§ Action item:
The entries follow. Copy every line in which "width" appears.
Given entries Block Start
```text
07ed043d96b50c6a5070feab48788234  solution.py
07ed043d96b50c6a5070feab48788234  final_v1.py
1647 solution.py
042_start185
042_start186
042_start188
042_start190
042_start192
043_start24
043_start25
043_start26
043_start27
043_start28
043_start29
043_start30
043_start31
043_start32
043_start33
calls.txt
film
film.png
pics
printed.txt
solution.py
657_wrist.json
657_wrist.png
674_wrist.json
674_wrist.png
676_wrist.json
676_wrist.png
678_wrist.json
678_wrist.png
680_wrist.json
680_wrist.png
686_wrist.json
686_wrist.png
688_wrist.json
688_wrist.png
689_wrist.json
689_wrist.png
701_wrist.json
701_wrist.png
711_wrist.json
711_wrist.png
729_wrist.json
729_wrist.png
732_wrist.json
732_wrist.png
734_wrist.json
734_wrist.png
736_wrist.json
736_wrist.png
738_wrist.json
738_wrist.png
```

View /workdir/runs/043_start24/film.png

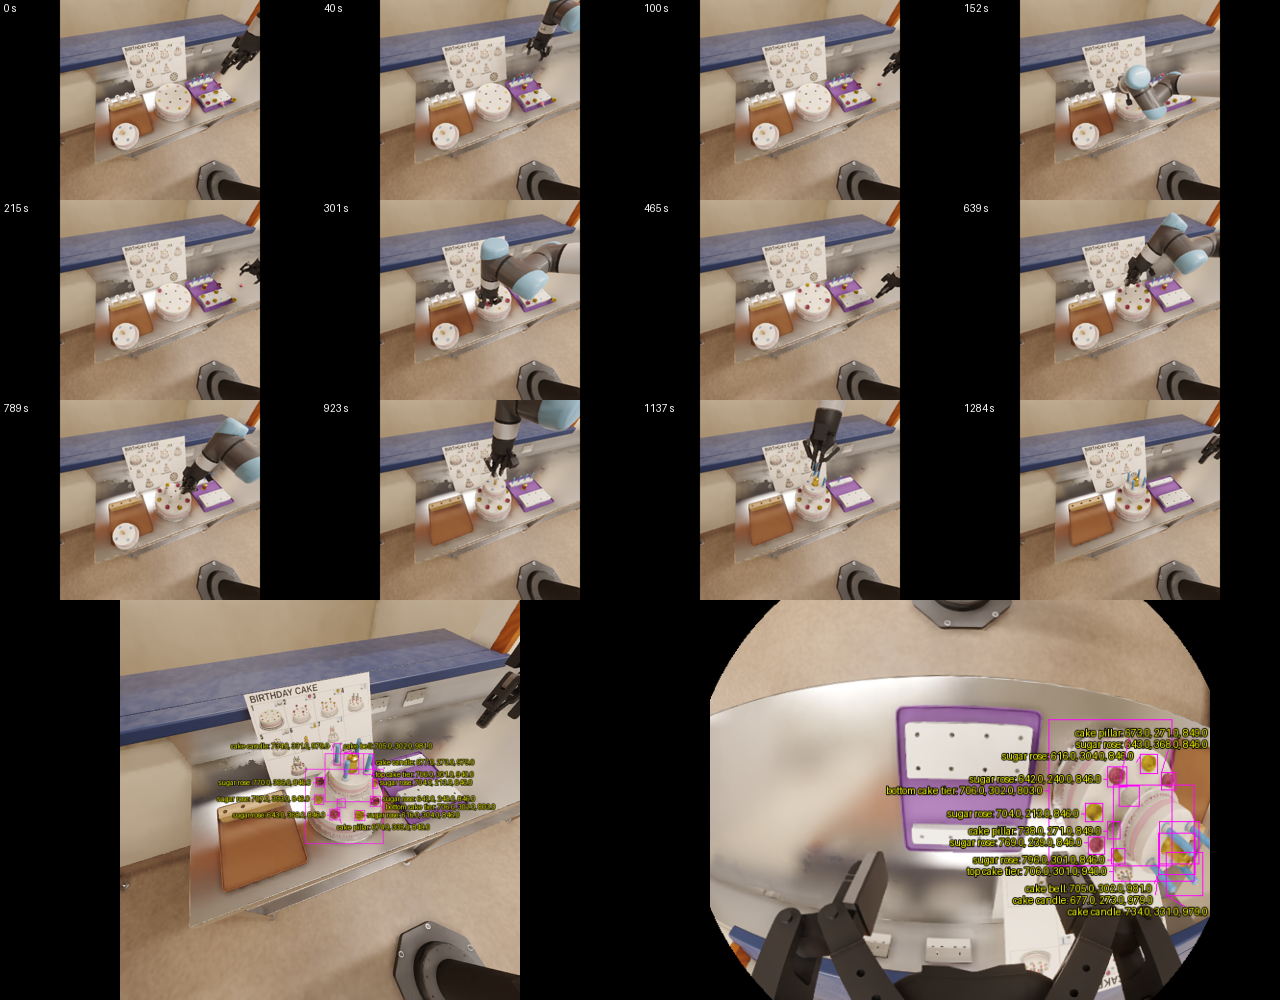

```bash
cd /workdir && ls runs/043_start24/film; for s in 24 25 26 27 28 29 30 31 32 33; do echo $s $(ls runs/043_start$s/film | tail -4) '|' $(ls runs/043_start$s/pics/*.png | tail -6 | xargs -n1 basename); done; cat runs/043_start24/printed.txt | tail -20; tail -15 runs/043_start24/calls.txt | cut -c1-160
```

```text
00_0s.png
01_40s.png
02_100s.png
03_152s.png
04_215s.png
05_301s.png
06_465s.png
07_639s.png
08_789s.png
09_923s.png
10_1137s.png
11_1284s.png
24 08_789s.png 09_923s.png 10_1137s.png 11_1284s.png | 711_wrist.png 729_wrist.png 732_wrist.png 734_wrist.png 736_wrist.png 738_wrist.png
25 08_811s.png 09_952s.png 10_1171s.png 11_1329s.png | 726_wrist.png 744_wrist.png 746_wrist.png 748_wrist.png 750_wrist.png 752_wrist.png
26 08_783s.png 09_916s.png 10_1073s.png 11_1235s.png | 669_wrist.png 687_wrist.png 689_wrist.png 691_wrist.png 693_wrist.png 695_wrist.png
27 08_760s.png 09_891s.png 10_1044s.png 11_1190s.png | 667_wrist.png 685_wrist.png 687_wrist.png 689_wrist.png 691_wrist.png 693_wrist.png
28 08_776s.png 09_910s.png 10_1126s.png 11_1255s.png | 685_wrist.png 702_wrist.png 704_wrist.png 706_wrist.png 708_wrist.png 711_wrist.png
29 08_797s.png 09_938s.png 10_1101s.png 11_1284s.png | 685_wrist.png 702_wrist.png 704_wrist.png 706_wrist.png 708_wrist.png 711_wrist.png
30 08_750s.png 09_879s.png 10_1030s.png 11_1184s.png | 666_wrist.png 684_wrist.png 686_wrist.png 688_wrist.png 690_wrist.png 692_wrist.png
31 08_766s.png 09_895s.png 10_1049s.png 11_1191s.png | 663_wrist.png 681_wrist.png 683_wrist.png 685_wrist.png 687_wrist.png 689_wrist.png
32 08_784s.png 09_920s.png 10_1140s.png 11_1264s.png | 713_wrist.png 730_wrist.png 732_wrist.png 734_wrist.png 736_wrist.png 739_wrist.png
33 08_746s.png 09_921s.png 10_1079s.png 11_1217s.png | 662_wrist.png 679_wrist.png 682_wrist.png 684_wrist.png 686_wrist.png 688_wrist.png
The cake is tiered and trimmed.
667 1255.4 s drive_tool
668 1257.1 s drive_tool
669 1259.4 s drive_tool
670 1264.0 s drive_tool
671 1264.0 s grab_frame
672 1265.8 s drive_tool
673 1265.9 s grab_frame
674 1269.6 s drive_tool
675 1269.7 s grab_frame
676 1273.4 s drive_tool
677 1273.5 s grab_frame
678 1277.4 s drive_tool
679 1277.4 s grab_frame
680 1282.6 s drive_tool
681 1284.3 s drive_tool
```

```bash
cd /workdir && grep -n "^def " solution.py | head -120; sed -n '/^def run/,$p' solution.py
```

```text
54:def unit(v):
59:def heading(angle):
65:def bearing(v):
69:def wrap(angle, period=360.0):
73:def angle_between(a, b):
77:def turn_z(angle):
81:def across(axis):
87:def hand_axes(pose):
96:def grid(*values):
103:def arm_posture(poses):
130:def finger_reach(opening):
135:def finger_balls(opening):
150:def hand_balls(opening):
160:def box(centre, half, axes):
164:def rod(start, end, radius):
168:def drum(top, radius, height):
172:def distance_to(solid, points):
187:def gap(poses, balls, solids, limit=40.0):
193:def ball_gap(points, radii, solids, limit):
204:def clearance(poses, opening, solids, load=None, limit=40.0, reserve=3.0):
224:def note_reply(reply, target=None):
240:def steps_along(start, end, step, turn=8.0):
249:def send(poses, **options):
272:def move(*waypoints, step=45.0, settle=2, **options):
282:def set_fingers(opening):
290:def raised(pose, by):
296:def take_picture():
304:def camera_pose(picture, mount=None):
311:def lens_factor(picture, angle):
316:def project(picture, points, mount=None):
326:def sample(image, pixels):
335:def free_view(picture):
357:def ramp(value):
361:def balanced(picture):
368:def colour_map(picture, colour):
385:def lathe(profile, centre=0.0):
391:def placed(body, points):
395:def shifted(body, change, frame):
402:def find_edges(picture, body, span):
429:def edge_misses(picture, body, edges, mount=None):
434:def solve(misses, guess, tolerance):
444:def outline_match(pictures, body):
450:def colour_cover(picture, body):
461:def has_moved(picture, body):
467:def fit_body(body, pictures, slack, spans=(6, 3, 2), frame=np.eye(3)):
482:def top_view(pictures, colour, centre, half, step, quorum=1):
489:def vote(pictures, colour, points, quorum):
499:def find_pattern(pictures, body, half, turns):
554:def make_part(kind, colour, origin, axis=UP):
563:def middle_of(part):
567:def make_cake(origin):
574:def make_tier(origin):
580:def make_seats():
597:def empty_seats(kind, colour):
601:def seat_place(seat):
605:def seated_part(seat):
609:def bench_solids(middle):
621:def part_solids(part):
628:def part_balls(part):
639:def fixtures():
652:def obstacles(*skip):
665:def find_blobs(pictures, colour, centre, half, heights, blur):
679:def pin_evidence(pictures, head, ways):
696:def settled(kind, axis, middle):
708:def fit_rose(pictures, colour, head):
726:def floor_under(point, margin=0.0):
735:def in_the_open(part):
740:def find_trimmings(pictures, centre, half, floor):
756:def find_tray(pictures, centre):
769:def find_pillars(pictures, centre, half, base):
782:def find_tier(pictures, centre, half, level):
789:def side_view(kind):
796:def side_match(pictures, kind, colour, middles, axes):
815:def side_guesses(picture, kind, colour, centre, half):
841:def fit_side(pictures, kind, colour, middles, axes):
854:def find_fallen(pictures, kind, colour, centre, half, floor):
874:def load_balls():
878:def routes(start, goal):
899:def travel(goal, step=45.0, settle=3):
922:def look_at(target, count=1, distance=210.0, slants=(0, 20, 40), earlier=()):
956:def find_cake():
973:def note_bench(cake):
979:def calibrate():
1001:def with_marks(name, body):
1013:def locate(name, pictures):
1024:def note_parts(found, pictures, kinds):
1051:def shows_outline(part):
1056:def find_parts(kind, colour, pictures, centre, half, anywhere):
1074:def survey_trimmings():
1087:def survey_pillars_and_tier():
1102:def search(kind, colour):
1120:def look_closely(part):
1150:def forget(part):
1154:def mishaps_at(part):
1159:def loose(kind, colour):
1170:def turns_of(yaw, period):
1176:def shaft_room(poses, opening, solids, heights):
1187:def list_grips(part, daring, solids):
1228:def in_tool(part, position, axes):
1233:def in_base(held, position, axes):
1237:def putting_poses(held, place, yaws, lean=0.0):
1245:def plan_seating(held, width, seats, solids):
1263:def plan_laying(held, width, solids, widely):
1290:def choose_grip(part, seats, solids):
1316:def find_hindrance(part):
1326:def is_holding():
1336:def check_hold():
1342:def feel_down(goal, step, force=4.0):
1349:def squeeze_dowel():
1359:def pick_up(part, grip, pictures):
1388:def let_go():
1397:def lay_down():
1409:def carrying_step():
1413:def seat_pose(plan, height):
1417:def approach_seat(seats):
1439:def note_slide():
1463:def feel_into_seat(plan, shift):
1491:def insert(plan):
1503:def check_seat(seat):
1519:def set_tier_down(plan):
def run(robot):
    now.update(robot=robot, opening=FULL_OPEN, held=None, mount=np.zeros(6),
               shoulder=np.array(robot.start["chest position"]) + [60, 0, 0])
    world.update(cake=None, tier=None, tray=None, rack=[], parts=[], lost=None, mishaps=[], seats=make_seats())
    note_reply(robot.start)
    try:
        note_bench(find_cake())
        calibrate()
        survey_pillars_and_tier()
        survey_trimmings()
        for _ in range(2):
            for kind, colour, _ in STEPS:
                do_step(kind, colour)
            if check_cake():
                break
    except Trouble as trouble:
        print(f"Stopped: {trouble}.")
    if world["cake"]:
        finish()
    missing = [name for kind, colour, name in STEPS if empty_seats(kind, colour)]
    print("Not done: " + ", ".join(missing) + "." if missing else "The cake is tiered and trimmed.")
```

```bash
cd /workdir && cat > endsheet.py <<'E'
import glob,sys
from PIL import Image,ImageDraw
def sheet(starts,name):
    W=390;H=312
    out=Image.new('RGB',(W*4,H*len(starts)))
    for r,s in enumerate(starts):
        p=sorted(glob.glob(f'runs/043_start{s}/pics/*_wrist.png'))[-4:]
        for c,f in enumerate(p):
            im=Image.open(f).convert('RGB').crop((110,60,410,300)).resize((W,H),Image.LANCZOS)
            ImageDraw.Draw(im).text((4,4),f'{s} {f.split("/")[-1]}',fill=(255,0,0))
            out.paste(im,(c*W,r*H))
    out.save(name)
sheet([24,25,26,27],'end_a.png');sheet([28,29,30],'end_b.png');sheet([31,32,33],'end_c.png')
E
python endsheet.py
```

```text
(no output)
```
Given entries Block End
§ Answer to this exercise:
1245:def plan_seating(held, width, seats, solids):
1263:def plan_laying(held, width, solids, widely):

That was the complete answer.